Faith Land Initiative

The Faith Land Initiative accompanies, facilitates, and convenes faith communities in King County, WA to faithfully and equitably steward land and other assets toward acts of dignity restoration and community stewardship of land. 

We believe that this is a moment that invites us to deep discernment of our role, our calling, and where we go from here.

Over the past few years, we have been exploring these questions with faith communities and many community partners:

  • What are we called to be in this moment as stewards of material and relational assets, including land, buildings, neighborhood connections and faith traditions?

  • How can local faith communities embody reflective, relational, and impactful intentional discernment processes, community engagement, and organizing strategies rooted in their mission?

  • What do we need to pay particular attention to in the midst of the economic, social, political, and spiritual moment we are in?

These collaborations have led us to supporting faith communities to practice discernment about faithful and equitable stewardship of buildings, parking lots, parsonages, land, and other assets.

History of the Faith Land Initiative

FLI utilizes an ever-evolving curriculum built on the faith-rooted organizing spiral of listen > learn > act > celebrate for deep discernment. Anti-racist values undergird and inform the process to help faith communities move toward acts of dignity restoration and community-based stewardship of land. FLI organizers engage with each faith community’s traditions and specific context, facilitating faith-rooted organizing practices, and anti-racist values to:

  • Design and practice a contextual discernment process that centers deep listening, learning, and collaborative and effective decision making.

  • Cultivate deeper relationships and engagement with neighborhood stakeholders, leading to more vital and active communities of faith.

  • Facilitate a network of faith communities and community leaders building collective power around faithful stewardship of land.

The Church Council’s intentional shift toward community organizing in 2016 has grown deeper and more powerful in the years since.
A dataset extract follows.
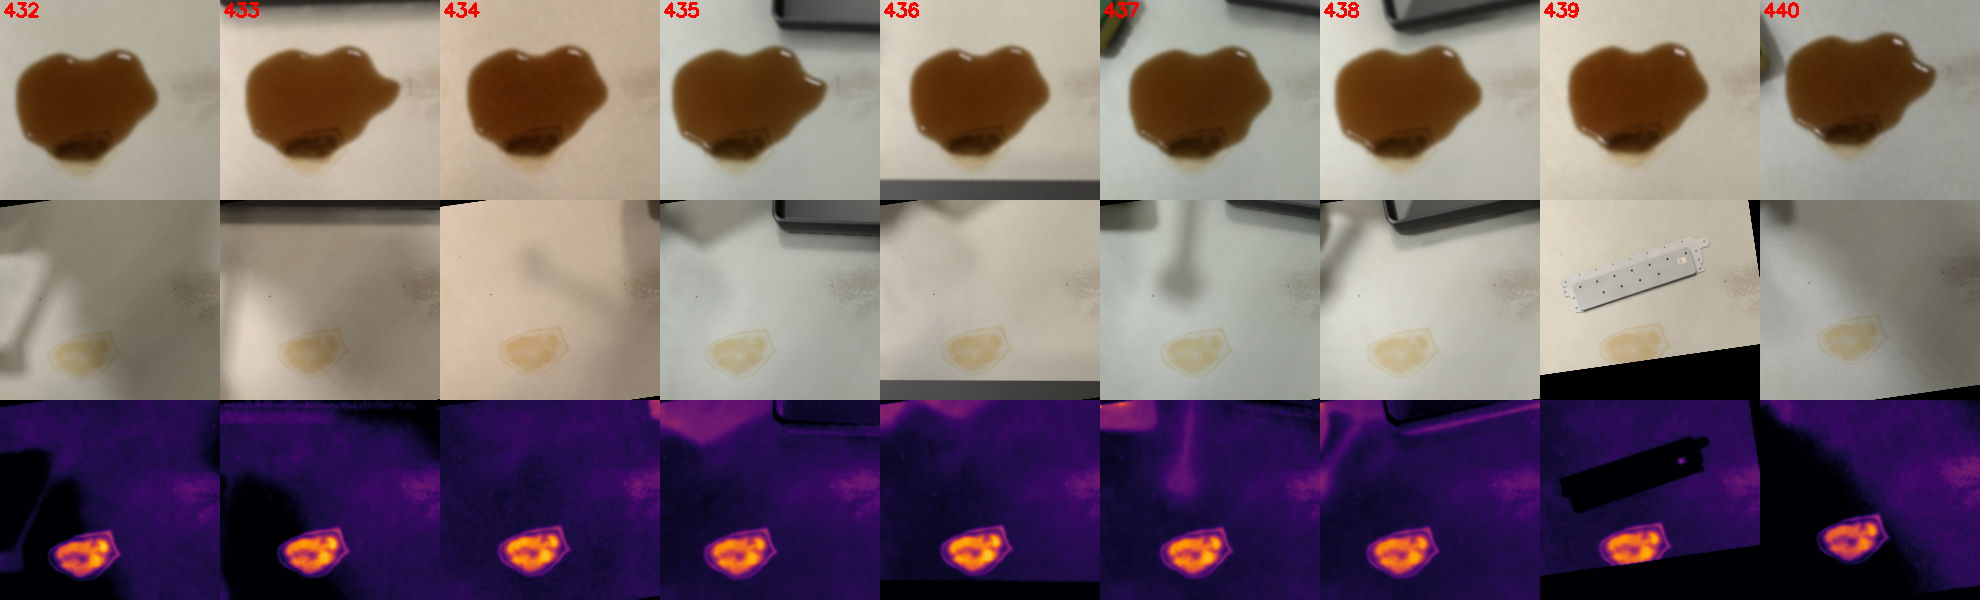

The heart of our shelter and housing programs of decades past continued onward through our advocacy work, and many faith communities who provided meal programs and shelters joined us. Through a partnership with Seattle University, we hosted 1:1 conversations with faith communities across Seattle to assess the impact of those services and listen for what they identified was missing. This culminated in a housing symposium at Seattle U. A consistent theme emerged: sustainable, transformational change meant reimagining the stewarding of faith-owned land and assets. Those faith communities asked if the Church Council might set the groundwork for their discernment. From these conversations emerged our Faith Land Initiative.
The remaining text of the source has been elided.